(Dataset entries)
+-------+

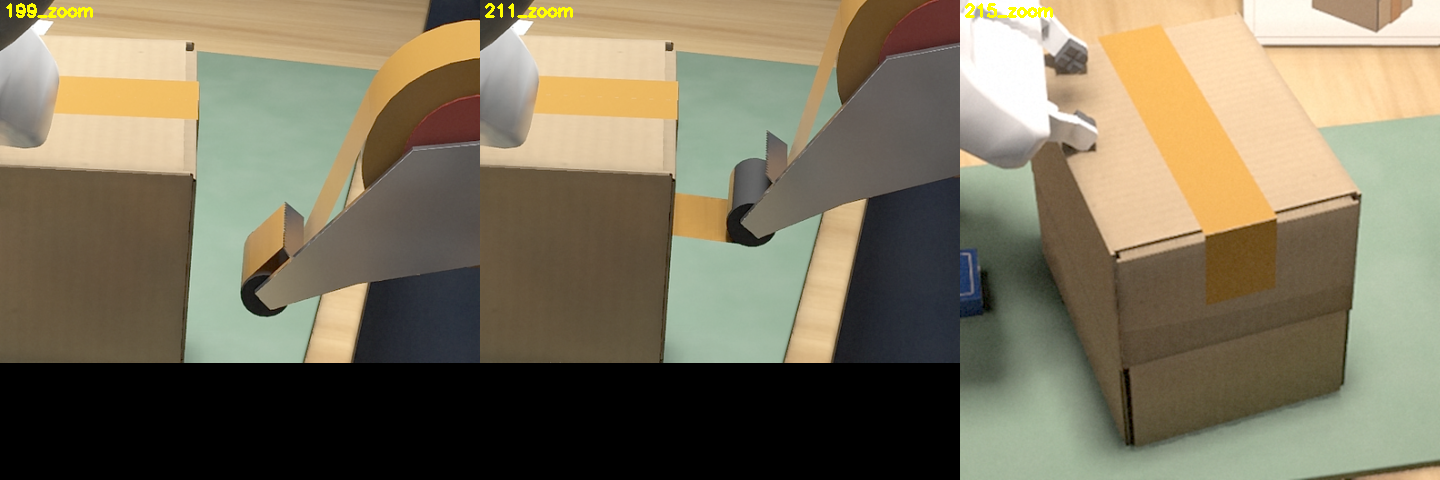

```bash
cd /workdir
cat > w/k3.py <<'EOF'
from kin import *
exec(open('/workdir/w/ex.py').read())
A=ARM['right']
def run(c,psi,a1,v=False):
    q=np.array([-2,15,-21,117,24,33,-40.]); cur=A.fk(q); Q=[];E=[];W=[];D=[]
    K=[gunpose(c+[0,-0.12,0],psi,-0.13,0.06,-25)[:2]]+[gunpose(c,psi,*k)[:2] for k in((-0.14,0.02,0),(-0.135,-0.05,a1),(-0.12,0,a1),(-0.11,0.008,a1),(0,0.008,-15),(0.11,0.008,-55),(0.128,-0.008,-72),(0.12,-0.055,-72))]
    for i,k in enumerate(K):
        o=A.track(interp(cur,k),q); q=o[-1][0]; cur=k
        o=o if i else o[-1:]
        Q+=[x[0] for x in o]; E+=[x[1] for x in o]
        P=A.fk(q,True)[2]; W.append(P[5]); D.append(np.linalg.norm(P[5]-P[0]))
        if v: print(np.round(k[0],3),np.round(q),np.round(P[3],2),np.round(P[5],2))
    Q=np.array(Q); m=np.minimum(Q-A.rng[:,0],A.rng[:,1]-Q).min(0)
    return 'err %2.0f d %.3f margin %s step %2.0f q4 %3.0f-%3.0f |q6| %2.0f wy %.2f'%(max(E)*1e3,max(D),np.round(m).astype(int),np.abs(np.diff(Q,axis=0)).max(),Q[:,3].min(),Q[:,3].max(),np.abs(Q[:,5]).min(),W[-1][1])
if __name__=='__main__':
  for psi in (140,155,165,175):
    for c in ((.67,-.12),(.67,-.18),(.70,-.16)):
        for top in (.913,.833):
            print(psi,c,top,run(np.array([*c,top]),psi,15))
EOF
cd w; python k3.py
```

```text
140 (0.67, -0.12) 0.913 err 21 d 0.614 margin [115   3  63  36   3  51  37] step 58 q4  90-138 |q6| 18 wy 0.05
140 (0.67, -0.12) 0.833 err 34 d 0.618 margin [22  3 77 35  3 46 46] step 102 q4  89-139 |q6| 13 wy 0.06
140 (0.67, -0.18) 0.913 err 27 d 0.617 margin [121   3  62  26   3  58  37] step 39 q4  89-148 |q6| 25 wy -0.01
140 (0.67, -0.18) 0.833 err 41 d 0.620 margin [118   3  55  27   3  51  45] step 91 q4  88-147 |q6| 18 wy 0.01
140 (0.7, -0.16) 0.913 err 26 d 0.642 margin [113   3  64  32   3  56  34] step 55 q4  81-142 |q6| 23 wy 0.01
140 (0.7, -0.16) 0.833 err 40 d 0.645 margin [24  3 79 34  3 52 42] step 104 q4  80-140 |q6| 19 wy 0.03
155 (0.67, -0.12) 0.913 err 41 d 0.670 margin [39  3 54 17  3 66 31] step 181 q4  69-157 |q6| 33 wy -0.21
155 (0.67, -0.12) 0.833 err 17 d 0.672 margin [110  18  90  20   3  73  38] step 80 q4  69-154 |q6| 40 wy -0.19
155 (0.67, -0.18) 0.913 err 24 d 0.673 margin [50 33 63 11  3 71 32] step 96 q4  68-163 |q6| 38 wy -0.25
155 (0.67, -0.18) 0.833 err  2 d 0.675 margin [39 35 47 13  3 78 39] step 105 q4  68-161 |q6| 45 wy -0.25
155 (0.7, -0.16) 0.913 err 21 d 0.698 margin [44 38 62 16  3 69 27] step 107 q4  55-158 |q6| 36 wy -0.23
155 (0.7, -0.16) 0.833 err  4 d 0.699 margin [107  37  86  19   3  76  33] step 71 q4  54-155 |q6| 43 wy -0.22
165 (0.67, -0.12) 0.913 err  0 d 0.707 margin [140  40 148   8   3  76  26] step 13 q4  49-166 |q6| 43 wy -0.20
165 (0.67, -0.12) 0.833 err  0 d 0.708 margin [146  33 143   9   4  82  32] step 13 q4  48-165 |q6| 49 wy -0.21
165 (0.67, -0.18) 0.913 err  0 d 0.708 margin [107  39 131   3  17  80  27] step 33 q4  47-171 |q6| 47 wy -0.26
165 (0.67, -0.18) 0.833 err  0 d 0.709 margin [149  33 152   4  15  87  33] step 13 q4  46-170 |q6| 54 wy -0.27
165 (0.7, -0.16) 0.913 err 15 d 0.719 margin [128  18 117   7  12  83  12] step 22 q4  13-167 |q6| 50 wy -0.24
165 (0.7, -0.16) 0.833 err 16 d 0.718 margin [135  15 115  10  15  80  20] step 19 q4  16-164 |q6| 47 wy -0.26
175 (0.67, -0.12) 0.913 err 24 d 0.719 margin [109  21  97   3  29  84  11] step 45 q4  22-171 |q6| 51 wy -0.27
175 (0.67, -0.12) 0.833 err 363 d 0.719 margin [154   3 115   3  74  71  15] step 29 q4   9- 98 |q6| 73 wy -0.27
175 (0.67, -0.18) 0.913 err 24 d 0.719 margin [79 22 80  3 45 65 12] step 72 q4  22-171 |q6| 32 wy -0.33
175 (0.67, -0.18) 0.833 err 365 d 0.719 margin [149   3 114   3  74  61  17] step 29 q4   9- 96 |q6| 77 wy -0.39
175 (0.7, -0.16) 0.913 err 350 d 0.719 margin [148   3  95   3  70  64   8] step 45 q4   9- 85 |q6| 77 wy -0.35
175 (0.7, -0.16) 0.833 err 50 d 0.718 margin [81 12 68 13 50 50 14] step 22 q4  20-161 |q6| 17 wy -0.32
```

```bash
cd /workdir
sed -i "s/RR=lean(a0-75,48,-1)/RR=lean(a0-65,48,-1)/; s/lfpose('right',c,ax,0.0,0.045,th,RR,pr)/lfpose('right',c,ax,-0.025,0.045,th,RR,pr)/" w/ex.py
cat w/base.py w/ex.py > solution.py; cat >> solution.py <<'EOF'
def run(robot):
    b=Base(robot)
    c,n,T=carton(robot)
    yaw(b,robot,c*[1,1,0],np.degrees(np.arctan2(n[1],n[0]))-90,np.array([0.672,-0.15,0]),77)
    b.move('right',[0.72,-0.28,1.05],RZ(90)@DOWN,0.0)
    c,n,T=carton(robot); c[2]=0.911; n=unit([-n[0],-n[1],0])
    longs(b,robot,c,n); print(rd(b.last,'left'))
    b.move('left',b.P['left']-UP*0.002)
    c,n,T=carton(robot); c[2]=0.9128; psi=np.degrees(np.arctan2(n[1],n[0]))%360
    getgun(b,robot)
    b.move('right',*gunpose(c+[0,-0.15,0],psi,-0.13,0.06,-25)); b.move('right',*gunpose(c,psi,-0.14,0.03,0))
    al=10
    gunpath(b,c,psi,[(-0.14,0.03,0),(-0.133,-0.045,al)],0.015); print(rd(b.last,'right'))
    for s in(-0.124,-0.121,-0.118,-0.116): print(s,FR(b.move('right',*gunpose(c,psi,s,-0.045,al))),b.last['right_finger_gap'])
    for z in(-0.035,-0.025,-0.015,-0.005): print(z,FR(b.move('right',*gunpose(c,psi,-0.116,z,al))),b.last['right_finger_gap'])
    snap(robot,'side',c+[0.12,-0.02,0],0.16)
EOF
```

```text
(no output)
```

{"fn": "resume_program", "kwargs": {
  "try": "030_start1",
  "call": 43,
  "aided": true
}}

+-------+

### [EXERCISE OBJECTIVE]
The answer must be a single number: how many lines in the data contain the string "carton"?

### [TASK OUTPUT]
3